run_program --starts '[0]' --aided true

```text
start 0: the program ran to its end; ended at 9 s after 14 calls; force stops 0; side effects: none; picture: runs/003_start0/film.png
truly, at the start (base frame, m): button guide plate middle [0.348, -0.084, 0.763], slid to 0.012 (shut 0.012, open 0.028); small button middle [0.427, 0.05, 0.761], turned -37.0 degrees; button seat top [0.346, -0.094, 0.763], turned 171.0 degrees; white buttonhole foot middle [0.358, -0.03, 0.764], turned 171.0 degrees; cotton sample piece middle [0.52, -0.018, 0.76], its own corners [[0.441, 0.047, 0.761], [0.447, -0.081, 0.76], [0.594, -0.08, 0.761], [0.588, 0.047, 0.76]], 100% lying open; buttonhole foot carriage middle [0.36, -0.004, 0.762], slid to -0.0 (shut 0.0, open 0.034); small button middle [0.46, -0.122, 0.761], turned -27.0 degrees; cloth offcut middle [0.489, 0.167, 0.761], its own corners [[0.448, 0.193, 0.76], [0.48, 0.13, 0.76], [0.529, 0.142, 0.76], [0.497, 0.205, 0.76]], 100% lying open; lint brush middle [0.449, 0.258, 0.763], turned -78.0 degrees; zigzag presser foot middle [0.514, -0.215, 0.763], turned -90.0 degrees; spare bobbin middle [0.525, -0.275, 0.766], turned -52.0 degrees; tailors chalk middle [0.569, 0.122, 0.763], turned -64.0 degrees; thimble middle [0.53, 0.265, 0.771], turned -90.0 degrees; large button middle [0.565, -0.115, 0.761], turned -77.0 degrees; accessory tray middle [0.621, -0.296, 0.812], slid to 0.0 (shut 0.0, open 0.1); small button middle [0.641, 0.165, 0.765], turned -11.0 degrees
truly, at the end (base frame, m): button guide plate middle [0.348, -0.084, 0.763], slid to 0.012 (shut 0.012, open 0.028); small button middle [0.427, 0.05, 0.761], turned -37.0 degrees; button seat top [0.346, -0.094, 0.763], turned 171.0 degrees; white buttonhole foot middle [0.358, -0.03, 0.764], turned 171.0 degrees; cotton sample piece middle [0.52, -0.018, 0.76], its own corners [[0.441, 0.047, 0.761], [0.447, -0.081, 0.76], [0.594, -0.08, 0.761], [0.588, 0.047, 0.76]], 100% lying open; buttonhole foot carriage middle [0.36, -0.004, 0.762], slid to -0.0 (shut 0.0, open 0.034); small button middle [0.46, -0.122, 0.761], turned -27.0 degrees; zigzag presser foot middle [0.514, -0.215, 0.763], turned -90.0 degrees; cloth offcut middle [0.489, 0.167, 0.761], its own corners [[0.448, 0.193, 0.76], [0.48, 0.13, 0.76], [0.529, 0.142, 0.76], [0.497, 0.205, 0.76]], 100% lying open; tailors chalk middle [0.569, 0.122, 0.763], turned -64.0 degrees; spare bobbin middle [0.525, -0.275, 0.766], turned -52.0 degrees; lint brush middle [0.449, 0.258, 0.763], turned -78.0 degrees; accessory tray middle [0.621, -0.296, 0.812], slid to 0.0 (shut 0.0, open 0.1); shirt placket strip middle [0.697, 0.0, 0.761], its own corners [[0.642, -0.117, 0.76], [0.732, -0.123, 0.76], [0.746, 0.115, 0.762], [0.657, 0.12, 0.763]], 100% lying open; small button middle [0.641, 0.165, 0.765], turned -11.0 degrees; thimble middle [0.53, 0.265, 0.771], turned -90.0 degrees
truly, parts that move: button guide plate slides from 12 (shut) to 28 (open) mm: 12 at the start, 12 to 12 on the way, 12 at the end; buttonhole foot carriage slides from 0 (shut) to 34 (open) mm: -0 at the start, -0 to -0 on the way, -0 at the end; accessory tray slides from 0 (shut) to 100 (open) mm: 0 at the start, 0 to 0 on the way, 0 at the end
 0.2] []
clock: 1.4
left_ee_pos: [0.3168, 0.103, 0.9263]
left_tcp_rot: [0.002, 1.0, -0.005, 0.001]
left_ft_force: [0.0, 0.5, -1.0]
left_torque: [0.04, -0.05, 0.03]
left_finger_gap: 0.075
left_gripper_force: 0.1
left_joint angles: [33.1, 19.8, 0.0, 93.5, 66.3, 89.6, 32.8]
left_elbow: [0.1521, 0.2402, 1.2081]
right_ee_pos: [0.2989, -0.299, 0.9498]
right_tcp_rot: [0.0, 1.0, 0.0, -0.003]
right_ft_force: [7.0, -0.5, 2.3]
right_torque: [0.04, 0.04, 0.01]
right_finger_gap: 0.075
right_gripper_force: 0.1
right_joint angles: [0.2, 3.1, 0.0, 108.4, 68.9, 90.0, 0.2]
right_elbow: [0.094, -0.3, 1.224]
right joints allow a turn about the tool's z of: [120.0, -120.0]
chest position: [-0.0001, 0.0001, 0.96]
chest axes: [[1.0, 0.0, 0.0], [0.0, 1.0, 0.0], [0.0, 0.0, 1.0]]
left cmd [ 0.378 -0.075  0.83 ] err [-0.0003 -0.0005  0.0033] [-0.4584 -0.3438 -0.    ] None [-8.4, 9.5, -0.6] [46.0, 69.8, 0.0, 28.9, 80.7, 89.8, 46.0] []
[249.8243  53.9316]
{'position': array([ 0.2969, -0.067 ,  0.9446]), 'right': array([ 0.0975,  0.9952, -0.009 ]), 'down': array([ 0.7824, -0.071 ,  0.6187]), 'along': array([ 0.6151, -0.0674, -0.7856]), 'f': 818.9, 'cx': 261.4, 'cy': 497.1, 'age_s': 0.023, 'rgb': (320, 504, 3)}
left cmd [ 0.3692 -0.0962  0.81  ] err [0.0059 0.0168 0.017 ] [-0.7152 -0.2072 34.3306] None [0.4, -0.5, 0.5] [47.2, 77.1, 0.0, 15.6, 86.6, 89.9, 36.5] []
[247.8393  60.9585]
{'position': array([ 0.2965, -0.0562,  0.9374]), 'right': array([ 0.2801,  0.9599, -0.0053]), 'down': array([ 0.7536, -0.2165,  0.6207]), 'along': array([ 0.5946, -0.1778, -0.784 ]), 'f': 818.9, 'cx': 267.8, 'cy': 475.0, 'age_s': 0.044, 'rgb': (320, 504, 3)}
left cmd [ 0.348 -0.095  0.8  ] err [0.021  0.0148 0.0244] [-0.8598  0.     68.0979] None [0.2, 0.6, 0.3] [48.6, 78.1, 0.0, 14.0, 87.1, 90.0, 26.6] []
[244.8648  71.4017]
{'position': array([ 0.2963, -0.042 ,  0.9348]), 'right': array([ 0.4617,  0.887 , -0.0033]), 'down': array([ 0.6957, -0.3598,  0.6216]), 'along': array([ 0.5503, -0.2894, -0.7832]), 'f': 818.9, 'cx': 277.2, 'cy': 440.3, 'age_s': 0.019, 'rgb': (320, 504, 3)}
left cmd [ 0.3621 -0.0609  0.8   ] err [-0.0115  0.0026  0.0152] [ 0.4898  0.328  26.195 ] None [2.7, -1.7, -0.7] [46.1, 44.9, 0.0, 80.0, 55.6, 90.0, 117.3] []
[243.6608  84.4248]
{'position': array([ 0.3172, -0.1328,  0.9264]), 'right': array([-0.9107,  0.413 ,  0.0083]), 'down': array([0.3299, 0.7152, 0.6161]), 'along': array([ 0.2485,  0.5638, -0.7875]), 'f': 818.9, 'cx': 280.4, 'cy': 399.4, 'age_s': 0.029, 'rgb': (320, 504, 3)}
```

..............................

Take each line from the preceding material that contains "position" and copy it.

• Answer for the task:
chest position: [-0.0001, 0.0001, 0.96]
{'position': array([ 0.2969, -0.067 ,  0.9446]), 'right': array([ 0.0975,  0.9952, -0.009 ]), 'down': array([ 0.7824, -0.071 ,  0.6187]), 'along': array([ 0.6151, -0.0674, -0.7856]), 'f': 818.9, 'cx': 261.4, 'cy': 497.1, 'age_s': 0.023, 'rgb': (320, 504, 3)}
{'position': array([ 0.2965, -0.0562,  0.9374]), 'right': array([ 0.2801,  0.9599, -0.0053]), 'down': array([ 0.7536, -0.2165,  0.6207]), 'along': array([ 0.5946, -0.1778, -0.784 ]), 'f': 818.9, 'cx': 267.8, 'cy': 475.0, 'age_s': 0.044, 'rgb': (320, 504, 3)}
{'position': array([ 0.2963, -0.042 ,  0.9348]), 'right': array([ 0.4617,  0.887 , -0.0033]), 'down': array([ 0.6957, -0.3598,  0.6216]), 'along': array([ 0.5503, -0.2894, -0.7832]), 'f': 818.9, 'cx': 277.2, 'cy': 440.3, 'age_s': 0.019, 'rgb': (320, 504, 3)}
{'position': array([ 0.3172, -0.1328,  0.9264]), 'right': array([-0.9107,  0.413 ,  0.0083]), 'down': array([0.3299, 0.7152, 0.6161]), 'along': array([ 0.2485,  0.5638, -0.7875]), 'f': 818.9, 'cx': 280.4, 'cy': 399.4, 'age_s': 0.029, 'rgb': (320, 504, 3)}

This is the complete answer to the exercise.